И опять он был прав. Сергей заколебался: а вдруг это единственная возможность? Ведь сейчас он никому не нужен, у него никого нет. Алина ушла, и для нее даже лучше, что он как бы исчез. Клюкин сам за решеткой. Илья вряд ли полезет в свару. Эдик избавился от соперника. И Калинин вдруг четко осознал, что, если он отсюда не выйдет и загремит в какую-нибудь колонию на энное количество лет, ни одна собака о нем не вспомнит. Денег на хорошего адвоката у него нет.

– Ладно, – пробормотал он, – я подумаю, что-нибудь… постараюсь.

– Сюда нельзя, – раздался вдруг голос дежурящего в комнате милиционера. – Вы куда, гражданин?

– Подполковник МВД Сергунин, – прозвучало в ответ. – Член государственной комиссии по расследованию чрезвычайных происшествий.

Сергунин рассчитал правильно. Провинция осталась провинцией. Его удостоверение и нахрап сделали свое дело. Он оказался в комнате свиданий вместе с Клевцовым и Комаровым, застигнув Мацевича «на месте преступления».

– Здравствуйте, – с издевкой сказал Сергунин.

И тут же в комнату вошел побагровевший Бакланов.

– В чем дело? Вы кто? – попытался рявкнуть он на Сергунина, но тот уже держал в вытянутой руке удостоверение.

– Кто разрешил подследственному свидание? – жестко спросил он, и майор Бакланов сник. Деваться было некуда. Мацевича он провел сам. И вывести Калинина тоже сам распорядился.

– Я, – сказал он, опустив глаза.

– Ваши документы, гражданин, – обратился Сергунин к Мацевичу.

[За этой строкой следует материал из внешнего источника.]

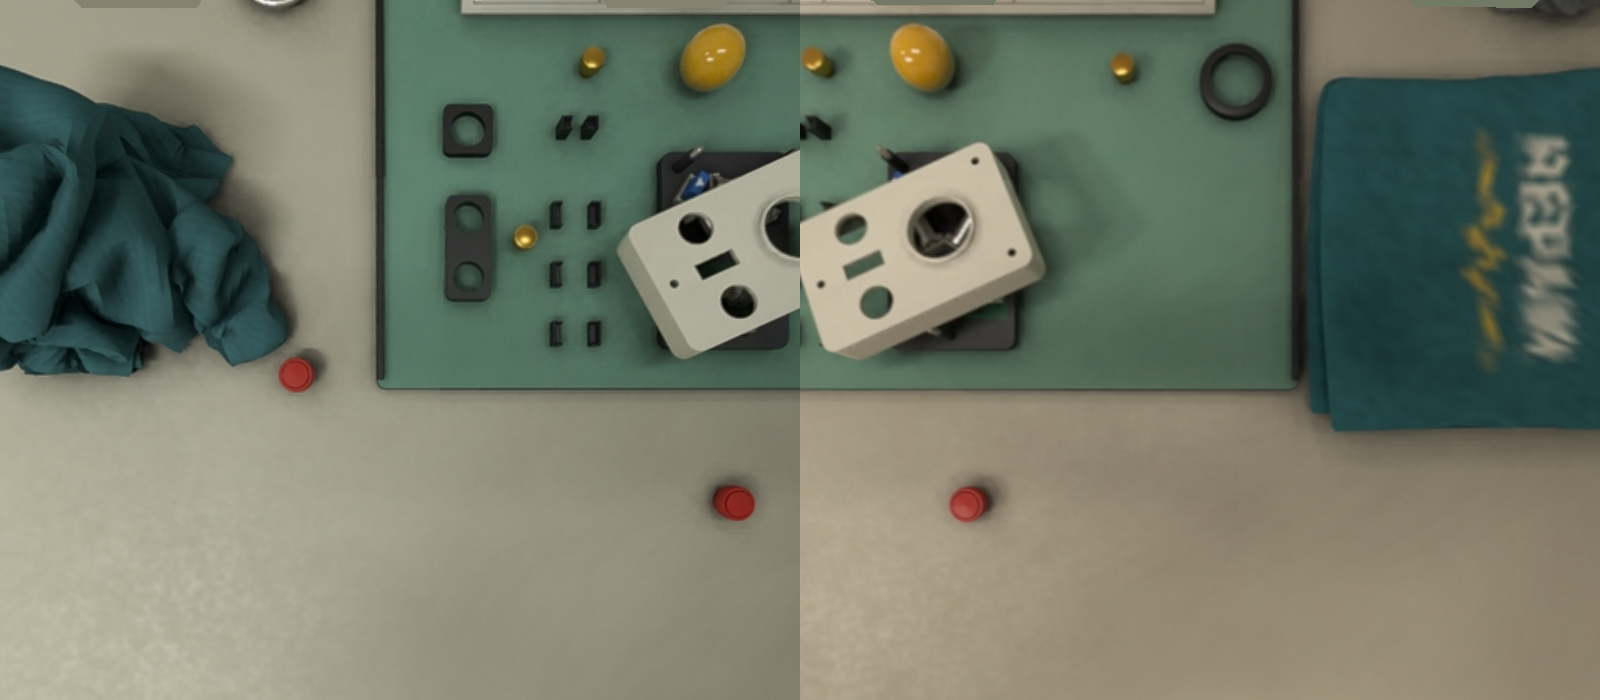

Тот достал журналистское удостоверение.

– Ну и как же вы сюда проникли, Михаил Иосифович? – спросил его Сергунин.

Тот, впрочем, не очень-то смутился:

– Попросил товарища, он и разрешил. Гласность дарована конституцией, а ваша комиссия что-то не спешит делиться информацией. Это вынуждает нас действовать окольными путями.

– И во сколько же вам обошелся окольный путь? – поинтересовался Сергунин.